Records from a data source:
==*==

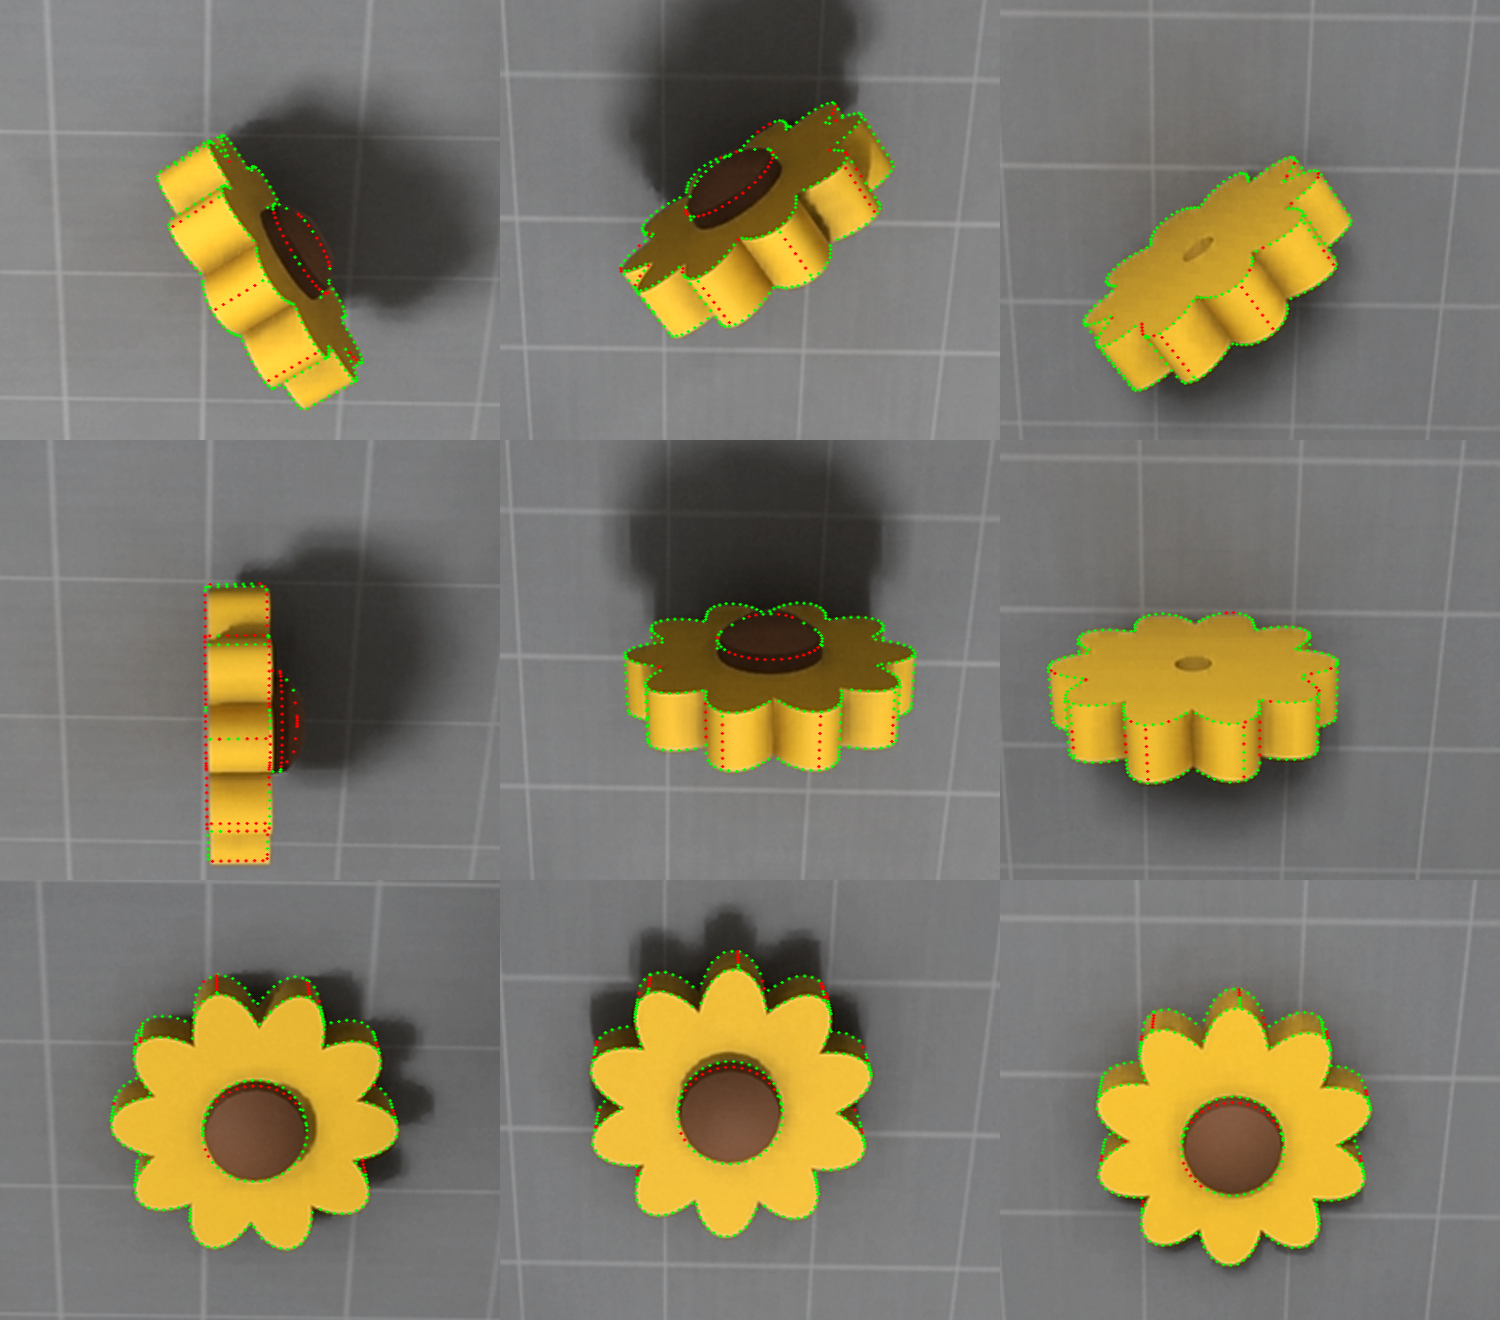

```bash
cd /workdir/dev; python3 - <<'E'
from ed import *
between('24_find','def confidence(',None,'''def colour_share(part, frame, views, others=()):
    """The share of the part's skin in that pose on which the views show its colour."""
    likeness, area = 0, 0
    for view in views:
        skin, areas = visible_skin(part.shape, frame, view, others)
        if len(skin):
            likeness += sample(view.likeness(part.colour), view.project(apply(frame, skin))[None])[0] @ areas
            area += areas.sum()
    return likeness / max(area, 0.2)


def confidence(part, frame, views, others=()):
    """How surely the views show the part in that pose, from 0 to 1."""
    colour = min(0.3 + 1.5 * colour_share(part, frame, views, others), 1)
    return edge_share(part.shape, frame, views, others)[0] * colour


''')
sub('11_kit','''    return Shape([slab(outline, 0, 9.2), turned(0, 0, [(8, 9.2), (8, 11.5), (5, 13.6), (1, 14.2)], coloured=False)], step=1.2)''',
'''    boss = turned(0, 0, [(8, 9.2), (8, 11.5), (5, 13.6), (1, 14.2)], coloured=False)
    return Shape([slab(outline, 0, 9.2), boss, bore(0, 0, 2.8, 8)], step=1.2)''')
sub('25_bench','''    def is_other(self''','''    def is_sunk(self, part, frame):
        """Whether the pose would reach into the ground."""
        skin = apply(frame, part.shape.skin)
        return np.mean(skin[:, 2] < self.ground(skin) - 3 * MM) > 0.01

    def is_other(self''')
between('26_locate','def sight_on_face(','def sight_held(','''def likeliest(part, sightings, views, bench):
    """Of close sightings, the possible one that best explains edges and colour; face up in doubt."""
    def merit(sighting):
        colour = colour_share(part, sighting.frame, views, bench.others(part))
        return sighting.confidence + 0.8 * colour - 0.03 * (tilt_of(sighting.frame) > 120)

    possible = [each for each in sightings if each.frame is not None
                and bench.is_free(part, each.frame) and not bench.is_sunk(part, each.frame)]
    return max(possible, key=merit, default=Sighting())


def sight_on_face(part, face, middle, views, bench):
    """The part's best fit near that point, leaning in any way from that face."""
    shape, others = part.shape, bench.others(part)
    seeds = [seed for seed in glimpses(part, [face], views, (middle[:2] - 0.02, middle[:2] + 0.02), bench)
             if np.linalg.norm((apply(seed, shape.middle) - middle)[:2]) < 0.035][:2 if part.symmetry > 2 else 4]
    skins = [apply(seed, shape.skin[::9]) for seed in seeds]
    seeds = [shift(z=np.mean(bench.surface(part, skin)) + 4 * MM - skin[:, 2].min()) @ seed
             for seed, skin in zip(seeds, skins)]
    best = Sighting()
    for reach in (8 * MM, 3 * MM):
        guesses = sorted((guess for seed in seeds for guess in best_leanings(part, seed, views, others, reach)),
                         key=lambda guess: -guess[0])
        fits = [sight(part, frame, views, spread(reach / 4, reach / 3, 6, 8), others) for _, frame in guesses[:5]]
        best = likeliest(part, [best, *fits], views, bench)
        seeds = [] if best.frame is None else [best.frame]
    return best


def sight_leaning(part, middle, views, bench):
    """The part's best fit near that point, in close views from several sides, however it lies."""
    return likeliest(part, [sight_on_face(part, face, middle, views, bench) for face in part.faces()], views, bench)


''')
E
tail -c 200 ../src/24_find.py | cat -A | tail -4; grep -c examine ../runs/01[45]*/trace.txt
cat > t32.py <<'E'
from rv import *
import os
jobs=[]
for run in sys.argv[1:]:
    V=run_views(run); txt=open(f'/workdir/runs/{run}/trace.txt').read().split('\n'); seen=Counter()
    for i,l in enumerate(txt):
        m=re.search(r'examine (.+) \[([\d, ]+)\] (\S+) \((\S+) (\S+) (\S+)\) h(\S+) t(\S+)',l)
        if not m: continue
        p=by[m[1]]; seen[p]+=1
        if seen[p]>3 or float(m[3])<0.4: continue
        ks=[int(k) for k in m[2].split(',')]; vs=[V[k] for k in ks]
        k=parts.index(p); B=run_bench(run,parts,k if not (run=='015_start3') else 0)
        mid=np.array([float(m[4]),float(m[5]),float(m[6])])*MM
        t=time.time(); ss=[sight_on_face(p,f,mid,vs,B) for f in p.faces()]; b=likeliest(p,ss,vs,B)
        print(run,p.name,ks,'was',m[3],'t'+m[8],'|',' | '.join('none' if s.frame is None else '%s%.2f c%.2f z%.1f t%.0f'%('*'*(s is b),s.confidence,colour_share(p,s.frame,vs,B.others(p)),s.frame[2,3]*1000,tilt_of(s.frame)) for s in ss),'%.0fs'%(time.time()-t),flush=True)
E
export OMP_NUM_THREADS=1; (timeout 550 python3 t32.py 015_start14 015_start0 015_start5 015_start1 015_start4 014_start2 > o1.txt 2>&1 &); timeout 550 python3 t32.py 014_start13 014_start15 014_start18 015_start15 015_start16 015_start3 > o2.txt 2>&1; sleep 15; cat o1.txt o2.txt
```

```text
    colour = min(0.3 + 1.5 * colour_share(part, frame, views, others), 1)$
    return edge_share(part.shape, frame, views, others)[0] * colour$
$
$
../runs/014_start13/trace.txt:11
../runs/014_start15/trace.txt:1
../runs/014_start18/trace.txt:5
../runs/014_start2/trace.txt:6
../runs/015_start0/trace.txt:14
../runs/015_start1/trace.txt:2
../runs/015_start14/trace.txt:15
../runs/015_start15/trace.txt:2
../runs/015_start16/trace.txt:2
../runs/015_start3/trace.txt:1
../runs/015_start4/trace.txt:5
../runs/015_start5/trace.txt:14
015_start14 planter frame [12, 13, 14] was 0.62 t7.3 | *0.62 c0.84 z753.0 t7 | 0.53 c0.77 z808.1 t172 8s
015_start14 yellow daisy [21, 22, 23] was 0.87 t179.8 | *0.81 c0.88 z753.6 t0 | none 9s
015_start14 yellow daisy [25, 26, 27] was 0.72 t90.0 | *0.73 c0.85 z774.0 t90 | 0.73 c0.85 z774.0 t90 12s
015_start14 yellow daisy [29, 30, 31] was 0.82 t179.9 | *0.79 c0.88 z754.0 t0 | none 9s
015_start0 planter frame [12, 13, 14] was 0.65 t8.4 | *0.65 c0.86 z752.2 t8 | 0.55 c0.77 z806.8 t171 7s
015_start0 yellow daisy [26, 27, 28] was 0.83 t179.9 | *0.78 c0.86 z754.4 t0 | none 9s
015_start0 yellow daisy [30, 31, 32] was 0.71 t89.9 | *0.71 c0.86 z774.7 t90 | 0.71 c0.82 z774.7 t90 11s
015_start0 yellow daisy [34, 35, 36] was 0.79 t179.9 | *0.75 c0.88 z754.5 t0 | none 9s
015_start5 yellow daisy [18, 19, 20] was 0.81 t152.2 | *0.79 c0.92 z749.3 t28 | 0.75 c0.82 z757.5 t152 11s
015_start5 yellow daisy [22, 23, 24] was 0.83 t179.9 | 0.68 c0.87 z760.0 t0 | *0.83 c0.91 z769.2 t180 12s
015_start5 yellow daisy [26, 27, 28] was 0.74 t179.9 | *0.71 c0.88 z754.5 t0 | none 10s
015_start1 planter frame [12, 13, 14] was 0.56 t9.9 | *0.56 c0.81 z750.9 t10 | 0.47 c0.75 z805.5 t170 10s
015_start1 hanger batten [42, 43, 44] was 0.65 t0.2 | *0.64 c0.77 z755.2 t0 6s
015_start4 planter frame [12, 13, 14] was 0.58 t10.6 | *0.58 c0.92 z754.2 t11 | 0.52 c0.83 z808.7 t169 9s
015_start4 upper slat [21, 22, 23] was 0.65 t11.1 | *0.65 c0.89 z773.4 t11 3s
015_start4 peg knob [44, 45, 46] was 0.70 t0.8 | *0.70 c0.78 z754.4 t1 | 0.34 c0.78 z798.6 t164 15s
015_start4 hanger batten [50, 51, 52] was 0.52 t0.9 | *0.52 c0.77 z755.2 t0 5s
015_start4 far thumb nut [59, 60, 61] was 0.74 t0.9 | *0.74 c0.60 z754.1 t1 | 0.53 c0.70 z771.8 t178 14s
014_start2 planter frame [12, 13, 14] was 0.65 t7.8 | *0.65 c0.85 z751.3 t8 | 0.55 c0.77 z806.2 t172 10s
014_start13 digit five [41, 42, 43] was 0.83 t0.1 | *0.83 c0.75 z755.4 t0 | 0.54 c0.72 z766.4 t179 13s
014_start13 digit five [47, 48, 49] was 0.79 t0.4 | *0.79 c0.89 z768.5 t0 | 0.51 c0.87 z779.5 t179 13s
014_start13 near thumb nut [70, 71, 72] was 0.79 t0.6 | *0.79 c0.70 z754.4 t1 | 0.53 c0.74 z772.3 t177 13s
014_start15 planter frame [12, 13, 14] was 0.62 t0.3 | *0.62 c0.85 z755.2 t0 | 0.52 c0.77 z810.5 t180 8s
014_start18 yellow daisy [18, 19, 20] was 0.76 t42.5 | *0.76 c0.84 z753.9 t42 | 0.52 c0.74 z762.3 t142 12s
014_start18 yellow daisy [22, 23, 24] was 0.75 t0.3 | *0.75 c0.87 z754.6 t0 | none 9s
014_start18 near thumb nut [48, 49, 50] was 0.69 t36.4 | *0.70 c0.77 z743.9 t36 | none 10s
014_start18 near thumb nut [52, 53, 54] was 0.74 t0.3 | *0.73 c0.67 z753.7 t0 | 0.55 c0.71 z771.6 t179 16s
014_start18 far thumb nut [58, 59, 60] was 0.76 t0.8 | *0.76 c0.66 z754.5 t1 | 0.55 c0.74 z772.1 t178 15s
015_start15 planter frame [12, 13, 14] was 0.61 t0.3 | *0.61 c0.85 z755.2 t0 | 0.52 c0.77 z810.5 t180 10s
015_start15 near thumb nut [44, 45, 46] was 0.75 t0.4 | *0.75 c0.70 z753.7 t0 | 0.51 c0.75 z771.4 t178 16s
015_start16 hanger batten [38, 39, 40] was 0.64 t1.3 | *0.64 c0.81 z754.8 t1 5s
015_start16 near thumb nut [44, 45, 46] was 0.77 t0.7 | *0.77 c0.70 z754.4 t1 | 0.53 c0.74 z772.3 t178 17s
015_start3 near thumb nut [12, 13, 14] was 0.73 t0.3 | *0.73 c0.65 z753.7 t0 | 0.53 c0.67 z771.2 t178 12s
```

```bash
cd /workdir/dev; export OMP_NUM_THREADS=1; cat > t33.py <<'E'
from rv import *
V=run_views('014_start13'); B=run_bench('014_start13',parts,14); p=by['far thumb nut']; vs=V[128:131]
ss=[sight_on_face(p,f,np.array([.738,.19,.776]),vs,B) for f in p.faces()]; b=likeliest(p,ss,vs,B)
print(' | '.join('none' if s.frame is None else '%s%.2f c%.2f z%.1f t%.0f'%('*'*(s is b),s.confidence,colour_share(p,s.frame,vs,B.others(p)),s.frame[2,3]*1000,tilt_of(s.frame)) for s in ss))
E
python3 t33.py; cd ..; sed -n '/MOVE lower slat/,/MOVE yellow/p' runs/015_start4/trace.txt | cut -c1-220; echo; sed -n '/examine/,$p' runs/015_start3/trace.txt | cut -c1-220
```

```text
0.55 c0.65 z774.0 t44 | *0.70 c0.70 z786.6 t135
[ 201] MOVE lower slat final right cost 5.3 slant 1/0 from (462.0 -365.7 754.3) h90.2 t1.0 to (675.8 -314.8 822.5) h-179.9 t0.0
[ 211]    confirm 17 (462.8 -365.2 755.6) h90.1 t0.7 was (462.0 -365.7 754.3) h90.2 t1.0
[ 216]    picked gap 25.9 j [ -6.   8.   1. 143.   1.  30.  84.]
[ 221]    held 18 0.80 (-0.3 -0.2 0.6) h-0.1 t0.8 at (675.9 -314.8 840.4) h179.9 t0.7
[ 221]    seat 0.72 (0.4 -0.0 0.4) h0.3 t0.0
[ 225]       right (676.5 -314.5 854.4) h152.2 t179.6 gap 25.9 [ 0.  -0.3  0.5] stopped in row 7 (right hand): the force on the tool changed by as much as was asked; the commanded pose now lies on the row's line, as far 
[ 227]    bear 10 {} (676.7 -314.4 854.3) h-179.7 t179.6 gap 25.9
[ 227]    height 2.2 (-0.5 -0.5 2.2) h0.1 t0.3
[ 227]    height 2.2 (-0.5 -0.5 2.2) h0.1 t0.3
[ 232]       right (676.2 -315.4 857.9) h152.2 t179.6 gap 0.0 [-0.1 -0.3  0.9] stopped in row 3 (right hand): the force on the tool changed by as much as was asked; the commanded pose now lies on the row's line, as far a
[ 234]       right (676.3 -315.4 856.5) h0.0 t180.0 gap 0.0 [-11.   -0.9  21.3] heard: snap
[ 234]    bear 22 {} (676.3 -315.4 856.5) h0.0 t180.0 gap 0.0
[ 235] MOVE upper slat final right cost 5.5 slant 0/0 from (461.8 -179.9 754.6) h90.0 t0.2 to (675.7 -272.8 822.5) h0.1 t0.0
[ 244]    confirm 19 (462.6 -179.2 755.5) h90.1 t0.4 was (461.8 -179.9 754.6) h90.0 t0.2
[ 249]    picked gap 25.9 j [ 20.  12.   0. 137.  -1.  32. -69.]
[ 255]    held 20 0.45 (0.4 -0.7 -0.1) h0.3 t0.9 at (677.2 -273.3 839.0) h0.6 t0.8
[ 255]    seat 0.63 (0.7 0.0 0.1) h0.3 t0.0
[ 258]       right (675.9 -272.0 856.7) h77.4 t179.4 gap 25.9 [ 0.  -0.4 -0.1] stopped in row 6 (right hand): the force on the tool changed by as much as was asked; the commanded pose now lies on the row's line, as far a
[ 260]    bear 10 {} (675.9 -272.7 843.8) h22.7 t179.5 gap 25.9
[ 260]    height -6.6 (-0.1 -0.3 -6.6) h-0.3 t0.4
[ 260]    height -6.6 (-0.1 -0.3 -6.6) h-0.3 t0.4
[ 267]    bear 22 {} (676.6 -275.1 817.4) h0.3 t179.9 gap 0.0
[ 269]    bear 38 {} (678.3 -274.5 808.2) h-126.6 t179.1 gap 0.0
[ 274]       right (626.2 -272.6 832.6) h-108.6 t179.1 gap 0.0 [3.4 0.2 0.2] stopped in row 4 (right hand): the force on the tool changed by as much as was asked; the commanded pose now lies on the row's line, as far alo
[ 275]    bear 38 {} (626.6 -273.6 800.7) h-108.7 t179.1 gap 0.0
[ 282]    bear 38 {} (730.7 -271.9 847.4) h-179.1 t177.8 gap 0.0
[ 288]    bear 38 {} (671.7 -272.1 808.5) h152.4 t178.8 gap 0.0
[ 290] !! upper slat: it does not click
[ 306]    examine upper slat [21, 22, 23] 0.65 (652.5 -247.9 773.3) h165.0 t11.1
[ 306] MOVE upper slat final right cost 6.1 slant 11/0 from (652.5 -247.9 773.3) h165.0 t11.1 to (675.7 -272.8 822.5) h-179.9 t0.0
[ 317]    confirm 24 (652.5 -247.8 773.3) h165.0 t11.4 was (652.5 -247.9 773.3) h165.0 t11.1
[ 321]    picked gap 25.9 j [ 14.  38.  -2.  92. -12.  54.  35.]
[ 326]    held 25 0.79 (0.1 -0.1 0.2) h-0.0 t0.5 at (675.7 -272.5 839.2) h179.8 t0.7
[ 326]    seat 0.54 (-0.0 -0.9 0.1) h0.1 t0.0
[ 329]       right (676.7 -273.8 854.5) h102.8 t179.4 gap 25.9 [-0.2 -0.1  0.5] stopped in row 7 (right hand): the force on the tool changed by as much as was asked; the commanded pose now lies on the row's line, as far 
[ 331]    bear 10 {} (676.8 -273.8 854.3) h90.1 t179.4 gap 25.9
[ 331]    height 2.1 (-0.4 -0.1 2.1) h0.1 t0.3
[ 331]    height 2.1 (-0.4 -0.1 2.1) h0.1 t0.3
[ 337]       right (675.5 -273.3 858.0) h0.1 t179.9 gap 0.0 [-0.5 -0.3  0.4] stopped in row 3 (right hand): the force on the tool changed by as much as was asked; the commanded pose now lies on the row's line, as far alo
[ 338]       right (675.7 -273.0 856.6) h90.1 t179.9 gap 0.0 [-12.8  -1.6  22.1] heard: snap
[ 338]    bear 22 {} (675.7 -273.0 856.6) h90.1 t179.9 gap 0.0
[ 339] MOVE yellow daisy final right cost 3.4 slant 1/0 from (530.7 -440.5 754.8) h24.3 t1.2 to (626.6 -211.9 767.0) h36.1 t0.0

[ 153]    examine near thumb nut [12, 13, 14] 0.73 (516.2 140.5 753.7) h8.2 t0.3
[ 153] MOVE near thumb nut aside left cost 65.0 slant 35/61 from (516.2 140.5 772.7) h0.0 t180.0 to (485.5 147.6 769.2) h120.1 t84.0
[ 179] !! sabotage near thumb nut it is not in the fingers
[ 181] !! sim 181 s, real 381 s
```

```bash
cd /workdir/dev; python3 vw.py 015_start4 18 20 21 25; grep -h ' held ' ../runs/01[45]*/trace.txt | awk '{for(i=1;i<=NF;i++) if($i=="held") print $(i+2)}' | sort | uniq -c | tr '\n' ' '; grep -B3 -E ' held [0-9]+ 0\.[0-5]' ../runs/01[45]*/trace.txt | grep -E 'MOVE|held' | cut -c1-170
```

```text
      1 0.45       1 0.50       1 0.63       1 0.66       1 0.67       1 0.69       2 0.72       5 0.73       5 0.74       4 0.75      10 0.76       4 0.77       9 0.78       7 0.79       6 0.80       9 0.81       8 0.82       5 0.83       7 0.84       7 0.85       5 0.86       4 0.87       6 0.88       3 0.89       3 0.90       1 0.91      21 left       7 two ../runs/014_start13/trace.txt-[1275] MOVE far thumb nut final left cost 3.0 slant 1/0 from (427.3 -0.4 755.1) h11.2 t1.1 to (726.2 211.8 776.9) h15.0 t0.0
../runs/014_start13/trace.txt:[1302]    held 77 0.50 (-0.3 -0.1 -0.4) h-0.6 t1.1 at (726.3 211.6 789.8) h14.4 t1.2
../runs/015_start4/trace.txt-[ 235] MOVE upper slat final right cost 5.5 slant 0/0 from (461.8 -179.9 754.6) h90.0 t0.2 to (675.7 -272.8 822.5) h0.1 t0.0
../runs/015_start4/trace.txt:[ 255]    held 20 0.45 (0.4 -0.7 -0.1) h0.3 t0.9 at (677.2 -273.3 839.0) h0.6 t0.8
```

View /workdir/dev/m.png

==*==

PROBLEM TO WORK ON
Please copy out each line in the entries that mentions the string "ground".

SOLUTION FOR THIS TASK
        """Whether the pose would reach into the ground."""
        return np.mean(skin[:, 2] < self.ground(skin) - 3 * MM) > 0.01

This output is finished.